What Does The Proposal Mean?

I have heard some skepticism that the Notice of Proposed Rule Making (NPRM) in the Federal Register today really means that henceforth remands and reversals will be for closed periods of disability only. I do not blame anyone for being skeptical since this seems so bizarre. Here is the exact language of the NPRM:
The administrative law judge's hearing decision in your case adjudicated the issues relevant to your case for the period of time up to and including the date the hearing decision was issued. If you or another party files an appeal of that hearing decision, or if the Review Board decides to review the decision on its own motion, the appeal and any subsequent proceedings will consider only that period of time ending with the date of the first hearing decision in your case. If the original hearing decision in your case is set aside, in whole or in part, by the Review Board or a Federal court and remanded to an administrative law judge for a new hearing or decision, the proceedings on remand will consider your case only with regard to the period ending on the date of the original administrative law judge decision in your case.
Any interpretation of this language other than to mean that remands are for closed periods only seems awfully strained to me.

1 comment:

  1. Does Mr. Hall read the proposed new regs are barring ALJs from ever finding more than a closed period? Let’s assume not. Let’s assume that Mr. Hall is only reading the proposed new regs as imposing a restriction to closed periods on remand.

    Next, let’s bear in mind that the evidentiary record is going to close at the time of the ALJ’s first decision, with the new Review Board considering new evidence only under some fairly restrictive circumstances. One of these restrictive circumstances is that the new evidence needs to present some reasonable probability of changing the outcome of the ALJ’s decision.

    On this understanding of Mr. Hall’s interpretation, we get this:

    1. The first time an ALJ looks at the evidence, he or she can find an ongoing disability.

    2. If the ALJ denies, and there’s some new evidence that both squeezes through the other parts of the good cause keyhole and also could reasonably change the decision,, then when the ALJ looks at the evidentiary record a second time, as supplemented by this new favorable evidence, he or she will only be able to find a closed period.

    I ask you, is this nonsense, or what?

    If Mr. Hall’s interpretation proves accurate, then I will claim title as a horse’s ass for doubting him so strongly. But a different outcome will justify awarding titles in a different direction.

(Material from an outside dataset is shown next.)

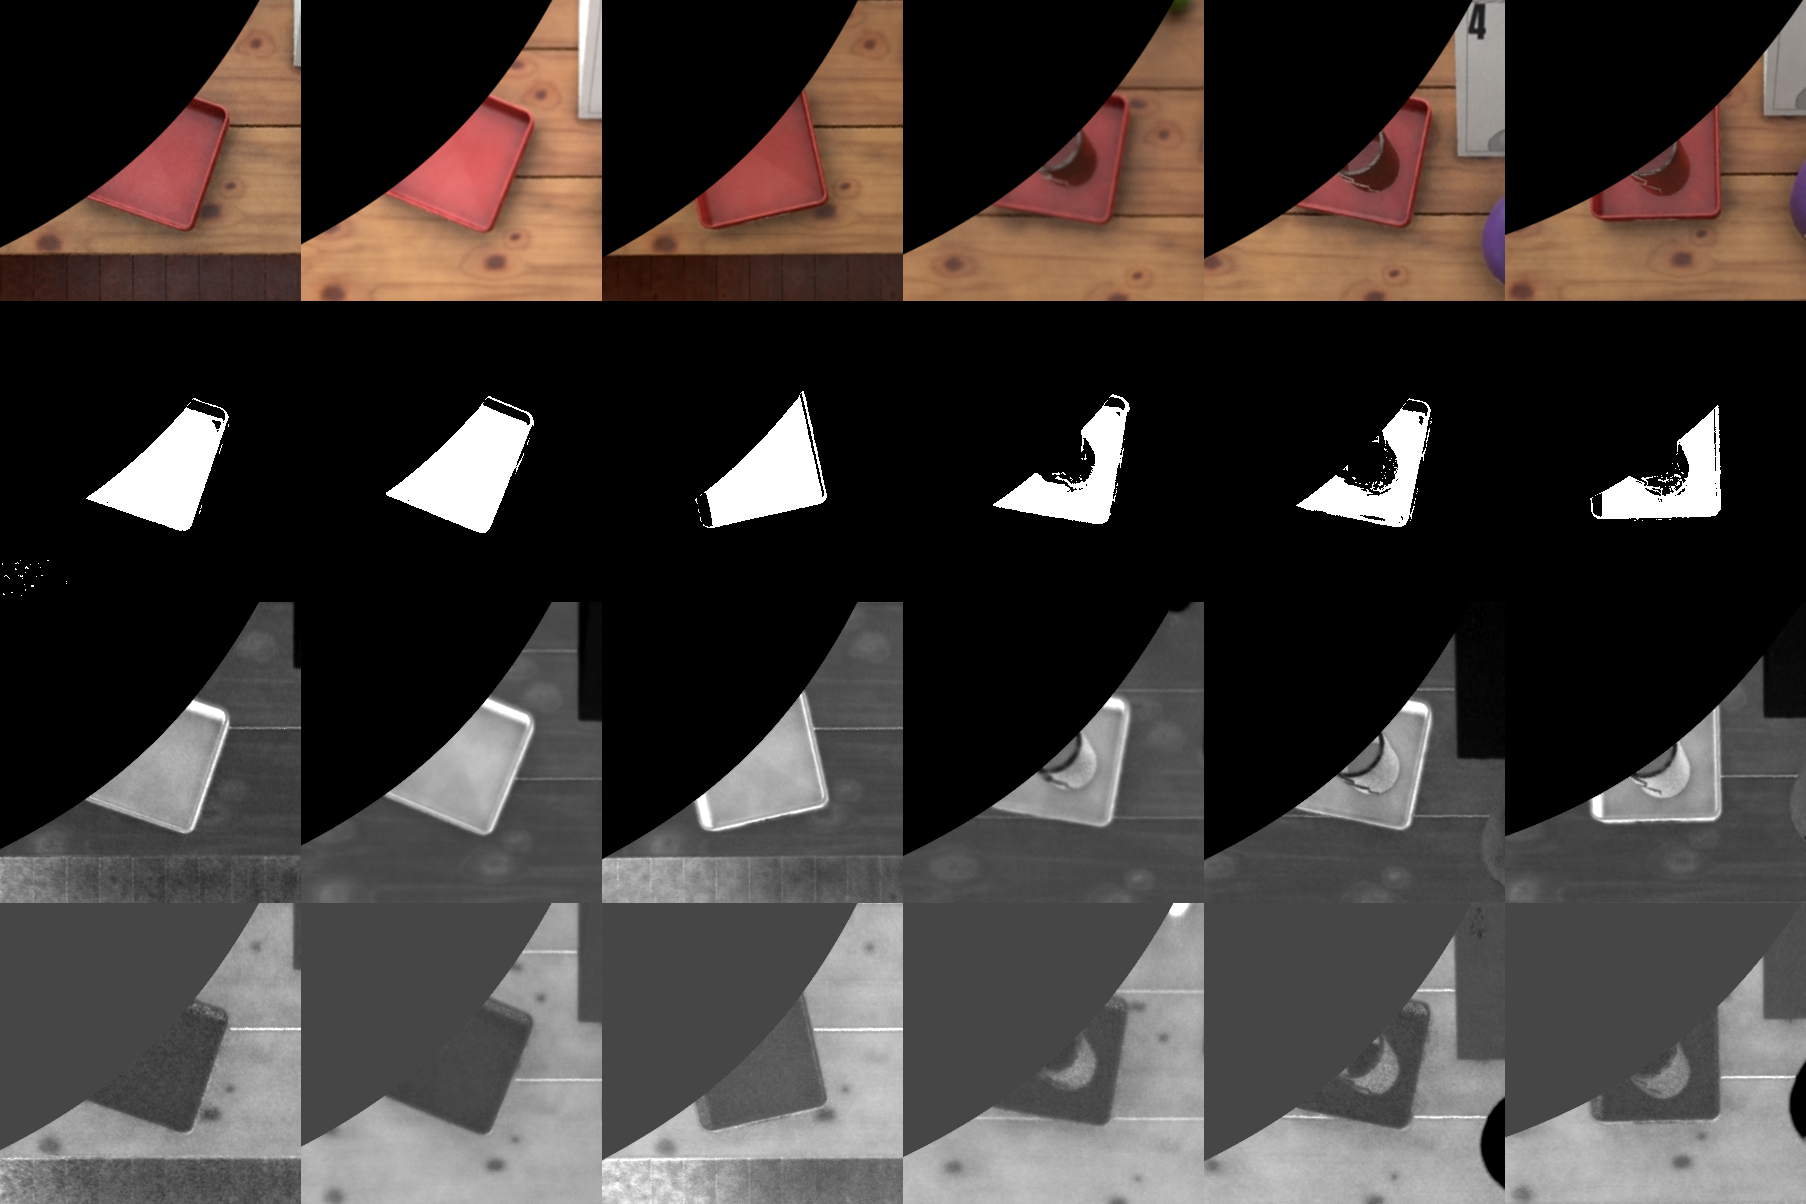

    Is there anything other than its nonsensical character that stands opposed to Mr. Hall’s interpretation? Yes. Look at 72 FR 61222 for SSA’s explanation of why it wants to limit the period. The entire discussion is about how SSA wants to limit the current problems with trying to hit the moving target that arise when there’s a requirement “to consider changes in the individual’s condition after the date of the first ALJ’s decision on the claim” (middle column, top).

    All this closed period stuff is about forestalling the need to consider an onset of disability after the date of the first ALJ decision. So it’s not about closed periods. It’s about no later onsets.

    Of course, it might be that I’m a horse’s ass.

    Strong language requires ownership. This is JOA.